曹丕面对墙壁,席地而坐。牛眼透过孔隙,看到童子坐得很端正,颇有讲学聆听的仪态,很是满意,便开口徐徐讲了起来。

这人的声音老成,带着一股威严之气,一听便知是常居高位者,只是不知为何困居囚囹。他自己没提身份,曹丕也就不问,只谈历代文章。慢慢地,曹丕听出来了。这人一定是个孔融似的名士,满腹经纶锋芒毕露,一日不说便浑身难受。偏偏这监狱里都是目不识丁之辈,他一腔议论无处宣泄,憋闷非常,正巧碰到曹丕这种懂行的听众,自然是如获至宝,要一吐为快。

这个人的学问相当大,说起话来引经据典,滔滔不绝。曹丕本只是打算打发时间,却没想到他的言谈确有精妙之处,不知不觉被吸引,听得津津有味。曹丕家学不错,自己一向也颇为自负,所以听到这人的议论,顿时感觉到一扇大门被缓缓推开,引着他登堂入室,一窥文章秘奥。而曹丕偶尔的几句反问或驳论,让那人的谈兴更浓。

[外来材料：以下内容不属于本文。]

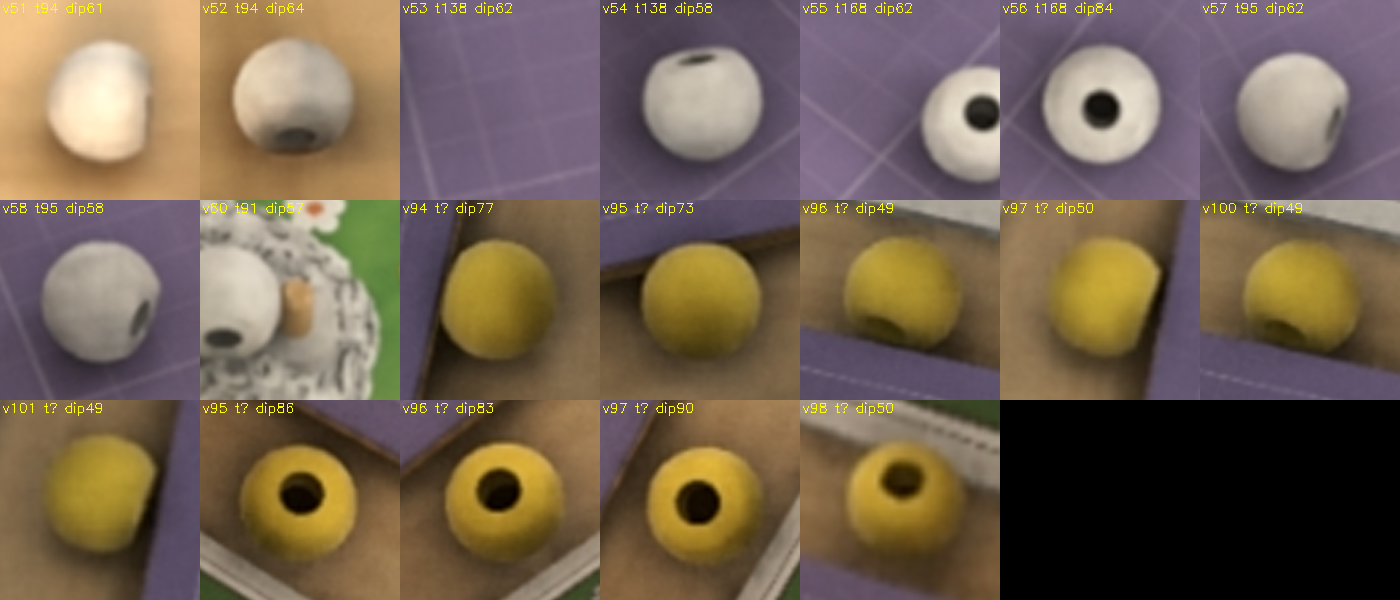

曹丕自从踏足官渡以来,无时不刻不惦念着手刃噩梦,一心一念怀着仇恨苦练剑法,又要掩饰自己身份,不得有片刻松懈。时间一久,精神疲惫不堪。一直到今日,他才给自己找到一个理由,平心跪坐,抛开杂念,安静地听一个不知名的老者说些单纯的东西。这时候,曹丕才惊讶地发现,自己内心深处绽放开来的,居然是一颗文人之心。原来,他渴望这样一场无拘无束的谈天,已经很久了。

“这一夜,就让我歇歇吧。”曹丕闭上眼睛,压抑住戾气与杀伐之气,像一个太平盛世的普通学子一般,沐浴着春风,心无旁骛地聆听着老师的讲说。于是,这一老一少你来我往,交相论辩,浑然忘记外界的险恶,隔着一个极其肮脏的孔隙,说起最清雅的话题来。